SAHIH.CO – Wacana pemerintah untuk mengakhiri peredaran Pertalite dan Premium di wilayah Jawa dan Sumatra menuai banyak sorotan. Setelah bulan lalu disampaikan, tidak berselang lama, rencana itu ditarik kembali karena berbagai pertimbangan dan memicu kontroversi di ruang publik.
Penghapusan BBM jenis Premium dan Pertalite semula dimaksudkan untuk meningkatkan penggunaan bahan bakar minyak yang lebih ramah lingkungan. Merujuk pada Peraturan Menteri Lingkungan Hidup dan Kehutanan (KLHK) Nomor P20/Menlhk/Setjen/Kum1/3/2017 tentang Baku Mutu Emisi Gas Buang, yang direkomendasikan ialah BBM dengan research octane number (RON) 91.
Secara bertahap, masyarakat akan diajak dan diedukasi untuk menggunakan jenis BBM dengan RON 91 yang tentu saja lebih ramah lingkungan. Kedua BBM yang lumrah dipakai saat ini masih bernilai oktan rendah, di bawah RON yang disarankan. Premium memiliki RON 88, sedangkan Pertalite memiliki RON 90. Kedua BBM ini masih mengacu pada standar bahan bakar Euro 2 yang sudah sejak 20 tahun lalu dilupakan di Eropa.

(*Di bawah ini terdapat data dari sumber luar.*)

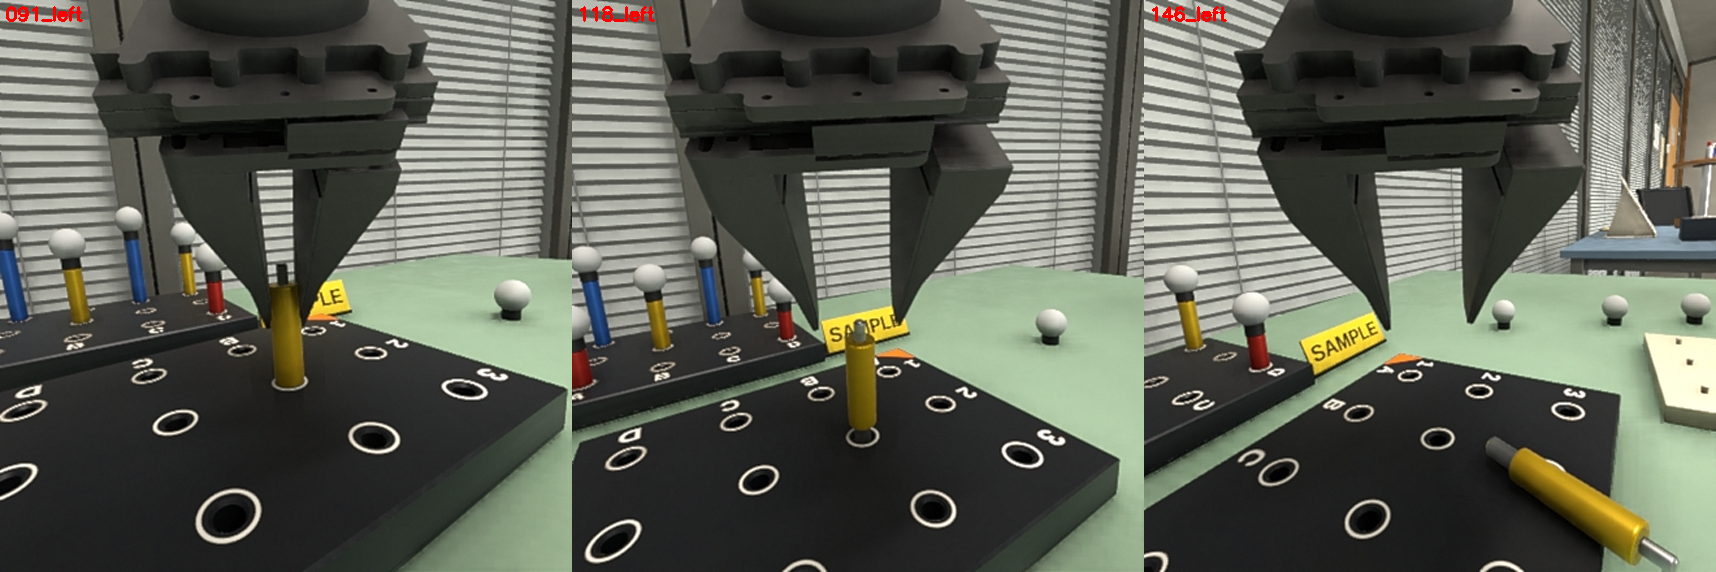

Namun begitu, menurut Direktur Utama PT Pertamina (Persero) Nicke Widyawati, Pertamina tidak akan secara langsung memutus peredaran Pertalite di pasaran. Akan tetapi, perseroan akan melakukan edukasi kepada masyarakat untuk memantik kesadaran terkait dengan penggunaan BBM yang lebih ramah lingkungan. Dengan edukasi ini, diharapkan akan meningkatnya kontribusi kita terhadap penurunan karbon di Indonesia.
Dilansir dari theconversation.com, penghapusan Premium dan Pertalite tak cukup efektif untuk menekan emisi BBM. Buruknya kualitas BBM ini bermula dari standar implementasi terkait dengan emisi kendaraan dan standar bahan bakar yang tidak selaras antara Direktorat Jenderal Migas ESDM yang kuasa atas tata kelola kualitas BBM dan Kementerian Lingkungan Hidup dan Kehutanan (KLHK) yang mengatur standar emisi gas buangan kendaraan bermotor.
Dalam hal standar emisi kendaraan, KLHK mewajibkan emisi kendaraan roda dua harus sesuai dengan standar Euro 3, berdasarkan Peraturan Menteri Lingkungan No. 23 Tahun 2012. Adapun kendaraan bensin roda empat, sesuai dengan Peraturan Menteri Lingkungan Hidup dan Kehutanan No. 20 Tahun 2017, mesti berstandar Euro 4.
Namun, Direktorat Jenderal Migas ESMD justru masih mengatur kualitas bensin dengan standar yang lebih buruk dibandingkan standar emisi kendaraan versi KLHK. Misalnya, kandungan sulfur bensin Premium dan Pertalite masih dibolehkan mencapai 500 parts per million (ppm). Bahkan, pembatasan kandungan sulfur yang sama juga berlaku bagi bensin oktan 91 dan 95.
Ketidakselarasan ini mesti segera memiliki titik temu sebab perbaikan kualitas keduanya tak bisa dipisahkan. Mengingat pula, agar kendaraan yang berstandar emisi mutakhir dapat beroperasi optimal. Produsen kendaraan juga harus memproduksi dan memasarkan kendaraan dengan gas buang yang lebih baik. Di samping itu, perusahaan migas juga harus menaikkan kualitas bahan bakarnya, sesuai dengan perkembangan teknologi dan yang luwes dengan lingkungan. Tanpa kehendak tersebut, sektor transportasi akan terus-terusan menjadi penyumbang besar polusi udara, terutama di kota-kota besar.
Selain itu, peneliti Institute of Development and Economics Finance (INDEF) Abra Talattov mengatakan bahwa rencana penghapusan Premium dan Pertalite tidak boleh dilakukan secara terburu-buru oleh pemerintah. Menurutnya, rencana tersebut masih perlu mempertimbangkan banyak kondisi, seperti ekonomi dan sosial masyarakat. Bila kedua jenis BBM tersebut dihapuskan, akan langsung memicu pengeluaran biaya yang lebih besar untuk kebutuhan energi. Seterusnya, akan menimbulkan kenaikan-kenaikan harga pada beragam sektor, baik dari sisi transportasi maupun bahan pokok.